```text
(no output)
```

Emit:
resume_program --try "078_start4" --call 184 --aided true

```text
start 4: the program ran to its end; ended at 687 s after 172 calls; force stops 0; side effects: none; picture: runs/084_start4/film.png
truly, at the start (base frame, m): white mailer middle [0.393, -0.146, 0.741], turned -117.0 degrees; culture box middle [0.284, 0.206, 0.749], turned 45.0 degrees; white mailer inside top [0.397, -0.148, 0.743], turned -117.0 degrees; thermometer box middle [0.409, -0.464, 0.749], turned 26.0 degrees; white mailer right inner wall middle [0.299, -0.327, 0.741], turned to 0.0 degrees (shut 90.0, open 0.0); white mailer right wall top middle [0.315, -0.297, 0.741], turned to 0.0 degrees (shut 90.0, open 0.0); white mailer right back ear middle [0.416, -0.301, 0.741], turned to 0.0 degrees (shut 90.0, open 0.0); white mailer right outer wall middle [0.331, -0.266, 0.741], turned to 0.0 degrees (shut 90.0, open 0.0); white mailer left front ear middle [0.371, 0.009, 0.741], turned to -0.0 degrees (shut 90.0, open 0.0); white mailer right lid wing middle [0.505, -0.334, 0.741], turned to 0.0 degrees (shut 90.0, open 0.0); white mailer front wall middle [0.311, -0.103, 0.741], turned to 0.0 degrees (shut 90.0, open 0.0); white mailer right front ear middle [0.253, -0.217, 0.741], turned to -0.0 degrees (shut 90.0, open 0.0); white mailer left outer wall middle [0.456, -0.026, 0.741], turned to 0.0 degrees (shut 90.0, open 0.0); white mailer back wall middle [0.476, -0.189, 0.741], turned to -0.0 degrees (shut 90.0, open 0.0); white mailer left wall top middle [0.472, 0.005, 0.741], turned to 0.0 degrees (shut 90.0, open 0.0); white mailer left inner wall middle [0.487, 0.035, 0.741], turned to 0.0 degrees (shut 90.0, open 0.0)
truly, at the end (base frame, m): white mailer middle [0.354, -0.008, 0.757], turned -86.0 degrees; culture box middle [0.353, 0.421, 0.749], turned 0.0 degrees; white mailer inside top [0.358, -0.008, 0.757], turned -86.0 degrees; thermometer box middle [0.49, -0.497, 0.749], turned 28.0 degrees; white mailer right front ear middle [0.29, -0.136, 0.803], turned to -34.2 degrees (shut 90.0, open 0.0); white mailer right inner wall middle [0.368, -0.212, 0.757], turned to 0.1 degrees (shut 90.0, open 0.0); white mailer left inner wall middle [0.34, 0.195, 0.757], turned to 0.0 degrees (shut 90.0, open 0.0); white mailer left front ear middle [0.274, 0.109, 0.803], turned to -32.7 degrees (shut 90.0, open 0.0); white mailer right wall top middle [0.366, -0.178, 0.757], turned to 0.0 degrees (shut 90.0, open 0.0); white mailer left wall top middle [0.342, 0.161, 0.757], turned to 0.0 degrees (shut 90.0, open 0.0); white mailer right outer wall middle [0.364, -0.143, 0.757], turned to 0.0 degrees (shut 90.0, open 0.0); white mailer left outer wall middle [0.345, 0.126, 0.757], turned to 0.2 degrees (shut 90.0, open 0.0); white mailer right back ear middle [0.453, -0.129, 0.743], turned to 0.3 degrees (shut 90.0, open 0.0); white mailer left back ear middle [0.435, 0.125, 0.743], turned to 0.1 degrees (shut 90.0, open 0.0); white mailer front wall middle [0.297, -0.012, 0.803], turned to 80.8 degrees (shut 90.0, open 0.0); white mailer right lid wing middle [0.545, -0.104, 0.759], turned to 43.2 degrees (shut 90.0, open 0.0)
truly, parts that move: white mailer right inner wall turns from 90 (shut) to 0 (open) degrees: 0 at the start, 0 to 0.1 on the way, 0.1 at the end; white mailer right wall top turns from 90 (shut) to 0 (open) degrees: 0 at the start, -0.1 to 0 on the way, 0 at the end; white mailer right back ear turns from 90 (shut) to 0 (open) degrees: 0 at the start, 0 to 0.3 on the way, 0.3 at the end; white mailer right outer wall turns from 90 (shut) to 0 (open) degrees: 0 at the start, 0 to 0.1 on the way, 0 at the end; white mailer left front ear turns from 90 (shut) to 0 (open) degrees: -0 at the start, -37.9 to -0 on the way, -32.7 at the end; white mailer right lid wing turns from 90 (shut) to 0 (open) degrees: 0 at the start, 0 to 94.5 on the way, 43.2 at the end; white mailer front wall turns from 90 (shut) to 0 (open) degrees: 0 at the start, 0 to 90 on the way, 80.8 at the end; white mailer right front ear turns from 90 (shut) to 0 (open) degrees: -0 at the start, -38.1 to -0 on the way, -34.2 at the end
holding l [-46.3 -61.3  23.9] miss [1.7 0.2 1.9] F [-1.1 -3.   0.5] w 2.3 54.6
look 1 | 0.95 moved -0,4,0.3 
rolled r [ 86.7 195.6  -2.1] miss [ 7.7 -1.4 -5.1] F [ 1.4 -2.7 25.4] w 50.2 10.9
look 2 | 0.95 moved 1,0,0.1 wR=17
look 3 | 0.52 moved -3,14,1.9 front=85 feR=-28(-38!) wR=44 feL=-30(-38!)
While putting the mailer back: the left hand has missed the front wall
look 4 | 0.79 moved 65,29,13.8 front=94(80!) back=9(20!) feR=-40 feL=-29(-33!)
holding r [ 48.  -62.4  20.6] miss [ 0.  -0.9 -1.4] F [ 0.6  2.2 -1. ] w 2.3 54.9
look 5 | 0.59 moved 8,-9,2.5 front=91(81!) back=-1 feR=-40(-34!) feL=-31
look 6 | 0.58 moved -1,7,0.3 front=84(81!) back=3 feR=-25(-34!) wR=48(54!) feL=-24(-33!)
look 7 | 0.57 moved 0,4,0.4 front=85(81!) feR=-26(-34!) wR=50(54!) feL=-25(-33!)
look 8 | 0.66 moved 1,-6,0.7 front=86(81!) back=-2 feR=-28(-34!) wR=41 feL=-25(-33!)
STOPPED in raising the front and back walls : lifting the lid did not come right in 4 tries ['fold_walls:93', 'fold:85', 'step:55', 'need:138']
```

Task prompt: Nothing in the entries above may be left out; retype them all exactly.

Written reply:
```text
(no output)
```

Emit:
resume_program --try "078_start4" --call 184 --aided true

```text
start 4: the program ran to its end; ended at 687 s after 172 calls; force stops 0; side effects: none; picture: runs/084_start4/film.png
truly, at the start (base frame, m): white mailer middle [0.393, -0.146, 0.741], turned -117.0 degrees; culture box middle [0.284, 0.206, 0.749], turned 45.0 degrees; white mailer inside top [0.397, -0.148, 0.743], turned -117.0 degrees; thermometer box middle [0.409, -0.464, 0.749], turned 26.0 degrees; white mailer right inner wall middle [0.299, -0.327, 0.741], turned to 0.0 degrees (shut 90.0, open 0.0); white mailer right wall top middle [0.315, -0.297, 0.741], turned to 0.0 degrees (shut 90.0, open 0.0); white mailer right back ear middle [0.416, -0.301, 0.741], turned to 0.0 degrees (shut 90.0, open 0.0); white mailer right outer wall middle [0.331, -0.266, 0.741], turned to 0.0 degrees (shut 90.0, open 0.0); white mailer left front ear middle [0.371, 0.009, 0.741], turned to -0.0 degrees (shut 90.0, open 0.0); white mailer right lid wing middle [0.505, -0.334, 0.741], turned to 0.0 degrees (shut 90.0, open 0.0); white mailer front wall middle [0.311, -0.103, 0.741], turned to 0.0 degrees (shut 90.0, open 0.0); white mailer right front ear middle [0.253, -0.217, 0.741], turned to -0.0 degrees (shut 90.0, open 0.0); white mailer left outer wall middle [0.456, -0.026, 0.741], turned to 0.0 degrees (shut 90.0, open 0.0); white mailer back wall middle [0.476, -0.189, 0.741], turned to -0.0 degrees (shut 90.0, open 0.0); white mailer left wall top middle [0.472, 0.005, 0.741], turned to 0.0 degrees (shut 90.0, open 0.0); white mailer left inner wall middle [0.487, 0.035, 0.741], turned to 0.0 degrees (shut 90.0, open 0.0)
truly, at the end (base frame, m): white mailer middle [0.354, -0.008, 0.757], turned -86.0 degrees; culture box middle [0.353, 0.421, 0.749], turned 0.0 degrees; white mailer inside top [0.358, -0.008, 0.757], turned -86.0 degrees; thermometer box middle [0.49, -0.497, 0.749], turned 28.0 degrees; white mailer right front ear middle [0.29, -0.136, 0.803], turned to -34.2 degrees (shut 90.0, open 0.0); white mailer right inner wall middle [0.368, -0.212, 0.757], turned to 0.1 degrees (shut 90.0, open 0.0); white mailer left inner wall middle [0.34, 0.195, 0.757], turned to 0.0 degrees (shut 90.0, open 0.0); white mailer left front ear middle [0.274, 0.109, 0.803], turned to -32.7 degrees (shut 90.0, open 0.0); white mailer right wall top middle [0.366, -0.178, 0.757], turned to 0.0 degrees (shut 90.0, open 0.0); white mailer left wall top middle [0.342, 0.161, 0.757], turned to 0.0 degrees (shut 90.0, open 0.0); white mailer right outer wall middle [0.364, -0.143, 0.757], turned to 0.0 degrees (shut 90.0, open 0.0); white mailer left outer wall middle [0.345, 0.126, 0.757], turned to 0.2 degrees (shut 90.0, open 0.0); white mailer right back ear middle [0.453, -0.129, 0.743], turned to 0.3 degrees (shut 90.0, open 0.0); white mailer left back ear middle [0.435, 0.125, 0.743], turned to 0.1 degrees (shut 90.0, open 0.0); white mailer front wall middle [0.297, -0.012, 0.803], turned to 80.8 degrees (shut 90.0, open 0.0); white mailer right lid wing middle [0.545, -0.104, 0.759], turned to 43.2 degrees (shut 90.0, open 0.0)
truly, parts that move: white mailer right inner wall turns from 90 (shut) to 0 (open) degrees: 0 at the start, 0 to 0.1 on the way, 0.1 at the end; white mailer right wall top turns from 90 (shut) to 0 (open) degrees: 0 at the start, -0.1 to 0 on the way, 0 at the end; white mailer right back ear turns from 90 (shut) to 0 (open) degrees: 0 at the start, 0 to 0.3 on the way, 0.3 at the end; white mailer right outer wall turns from 90 (shut) to 0 (open) degrees: 0 at the start, 0 to 0.1 on the way, 0 at the end; white mailer left front ear turns from 90 (shut) to 0 (open) degrees: -0 at the start, -37.9 to -0 on the way, -32.7 at the end; white mailer right lid wing turns from 90 (shut) to 0 (open) degrees: 0 at the start, 0 to 94.5 on the way, 43.2 at the end; white mailer front wall turns from 90 (shut) to 0 (open) degrees: 0 at the start, 0 to 90 on the way, 80.8 at the end; white mailer right front ear turns from 90 (shut) to 0 (open) degrees: -0 at the start, -38.1 to -0 on the way, -34.2 at the end
holding l [-46.3 -61.3  23.9] miss [1.7 0.2 1.9] F [-1.1 -3.   0.5] w 2.3 54.6
look 1 | 0.95 moved -0,4,0.3 
rolled r [ 86.7 195.6  -2.1] miss [ 7.7 -1.4 -5.1] F [ 1.4 -2.7 25.4] w 50.2 10.9
look 2 | 0.95 moved 1,0,0.1 wR=17
look 3 | 0.52 moved -3,14,1.9 front=85 feR=-28(-38!) wR=44 feL=-30(-38!)
While putting the mailer back: the left hand has missed the front wall
look 4 | 0.79 moved 65,29,13.8 front=94(80!) back=9(20!) feR=-40 feL=-29(-33!)
holding r [ 48.  -62.4  20.6] miss [ 0.  -0.9 -1.4] F [ 0.6  2.2 -1. ] w 2.3 54.9
look 5 | 0.59 moved 8,-9,2.5 front=91(81!) back=-1 feR=-40(-34!) feL=-31
look 6 | 0.58 moved -1,7,0.3 front=84(81!) back=3 feR=-25(-34!) wR=48(54!) feL=-24(-33!)
look 7 | 0.57 moved 0,4,0.4 front=85(81!) feR=-26(-34!) wR=50(54!) feL=-25(-33!)
look 8 | 0.66 moved 1,-6,0.7 front=86(81!) back=-2 feR=-28(-34!) wR=41 feL=-25(-33!)
STOPPED in raising the front and back walls : lifting the lid did not come right in 4 tries ['fold_walls:93', 'fold:85', 'step:55', 'need:138']
```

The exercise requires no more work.